Le chef conservateur a déjà indiqué depuis le début de la campagne qu'il est ouvert à travailler avec le gouvernement Legault pour que le Québec ait plus d'autonomie en matière d'immigration et que les Québécois ne remplissent plus qu'une seule déclaration d'impôts, gérée par le fisc québécois.

« Le zombie est en train de manger les autres partis »

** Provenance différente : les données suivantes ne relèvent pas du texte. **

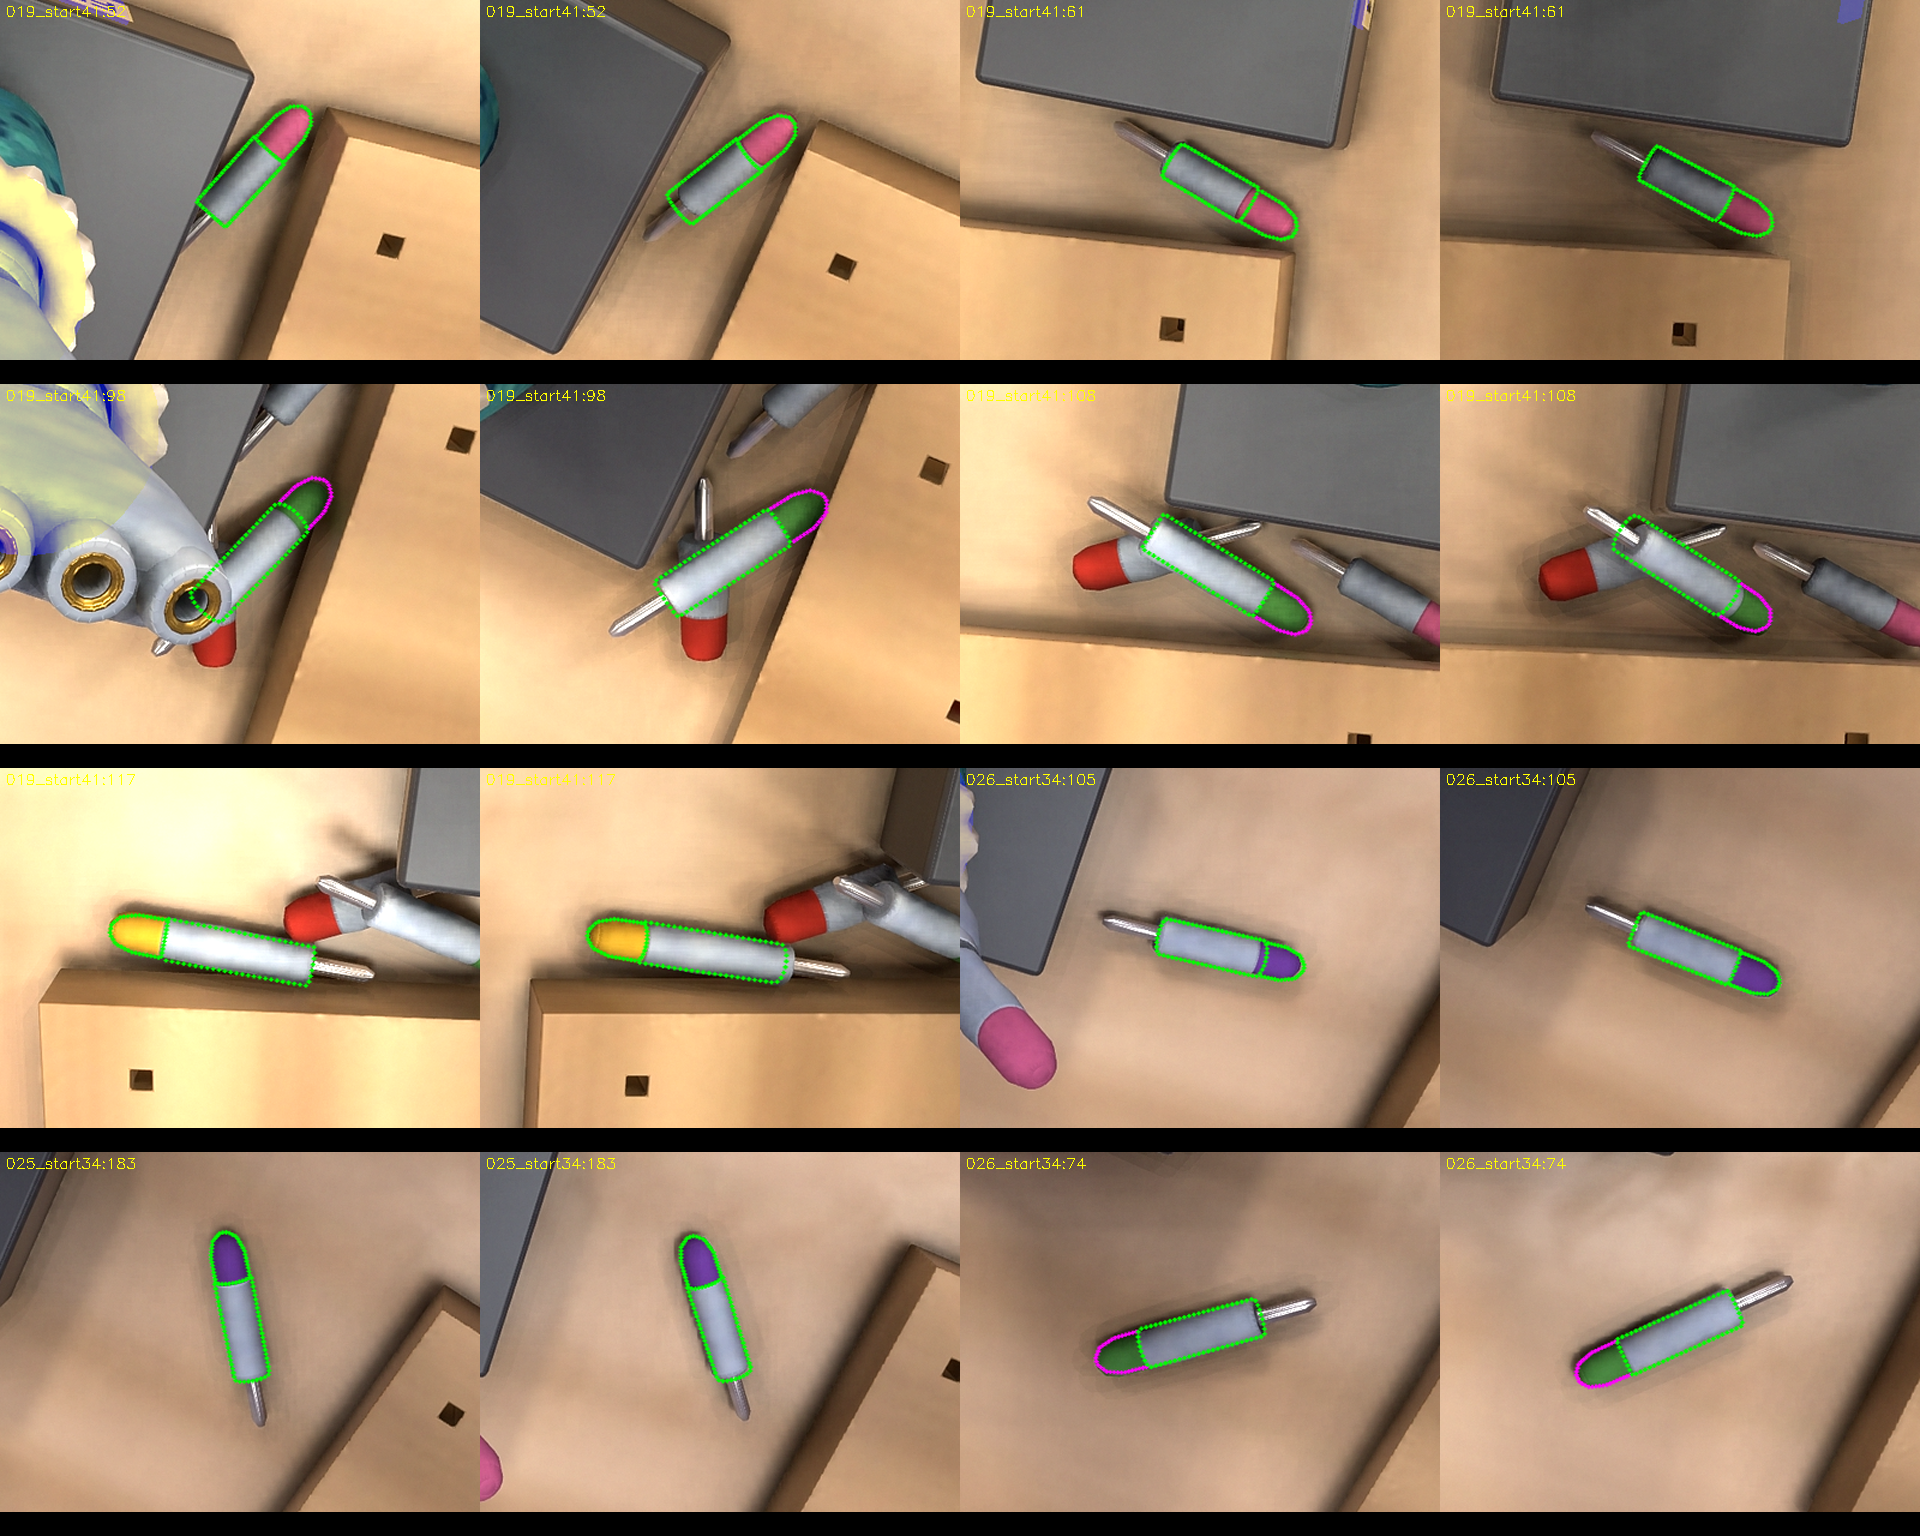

Commentant ces attaques depuis Gatineau, Yves-François Blanchet a estimé qu'il s'agissait là d'une stratégie hautement prévisible de la part de ses adversaires.

Selon lui, elle est alimentée par la crainte qu'un gouvernement libéral ou conservateur soit aux prises avec un nombre important de députés qui ne porteront que la voix très différente du Québec, dans le sens, seulement, des intérêts du Québec.

Sans commenter directement les sondages, le chef bloquiste a indiqué qu'il est peut-être en train de se passer quelque chose dans les intentions de vote, étant donné les échanges qu'il lit sur les réseaux sociaux et les propos de commentateurs politiques.

Vous savez, il n’y a pas si longtemps, la question que vous me posiez, c’était : "Est-ce que le cadavre du Bloc québécois a recommencé à grouiller?" Aujourd’hui, vous me demandez si le zombie est en train de manger les autres partis.

Yves François Blanchet, chef du Bloc québécois

M. Blanchet a annoncé que la députation bloquiste à la Chambre des communes déposera une nouvelle fois un projet de loi visant à soustraire le Québec à la Loi sur le multiculturalisme canadien.

Plus il y aura de députés du Bloc québécois qui […] porteront clairement cette volonté de l’Assemblée nationale [exprimée] unanimement, […] plus les chances que le Québec soit soustrait à l’application de la loi canadienne sur le multiculturalisme seront importantes, a-t-il plaidé.

Cet héritage multiculturaliste de Pierre Elliott Trudeau ne sert pas le Québec et ne correspond pas à ce qu’est le Québec, a argué le chef bloquiste.

Yves-François Blanchet, devant un micro. On voit le parlement en arrière-plan.

Yves-François Blanchet a utilisé le parlement canadien comme décor pour sa conférence de presse, mercredi, à Gatineau.

Photo : Radio-Canada

Quel rôle pour le Bloc québécois à Ottawa?

M. Blanchet ne s'est pas trop avancé sur ce que son parti fera advenant que le prochain gouvernement soit minoritaire. Qu'il soit libéral ou conservateur, il sera contraint de se piler sur la langue le 22 [octobre] au matin, le cas échéant, puisqu'il lui faudra la collaboration de tiers partis pour gouverner.

Justin Trudeau n'a pas répondu directement lorsqu'une journaliste lui a demandé s'il pourrait travailler avec le Bloc québécois advenant un gouvernement libéral minoritaire.

Les Canadiens savent que j’ai toujours défendu l’unité canadienne et que je vais toujours le faire. Mais honnêtement, quand je parcours le Québec et le reste du pays, les Canadiens ne me parlent pas d’unité nationale, mais plutôt d'environnement, a-t-il commenté.

M. Trudeau n'a pas pris de nouveaux engagements lors de son point de presse. Il a toutefois promis que le premier geste qu'il ferait s'il était réélu consisterait à mettre en oeuvre la baisse d'impôt qu'il a promise plus tôt dans la campagne.

L'appel de MM. Trudeau et Scheer aux Québécois est lancé à la veille du deuxième et ultime débat en français de la campagne électorale. M. Blanchet a dit mardi qu'il s'attendait à être la cible d'un tir groupé des autres chefs de parti.

Le débat entourant la loi sur la laïcité de l'État québécois devrait occuper une place de choix dans cette joute oratoire. Le chef bloquiste estime qu'Ottawa n'a pas à se mêler du dossier, qui relève selon lui de la « compétence exclusive » du Québec.

M. Scheer s'est aussi engagé à ne pas contester la loi, tandis que M. Trudeau laisse la porte ouverte à une intervention. Le chef néo-démocrate Jagmeet Singh dit qu'il n'interviendra pas, mais admet qu'Ottawa a « le devoir » de se pencher sur les causes qui aboutissent à la Cour suprême.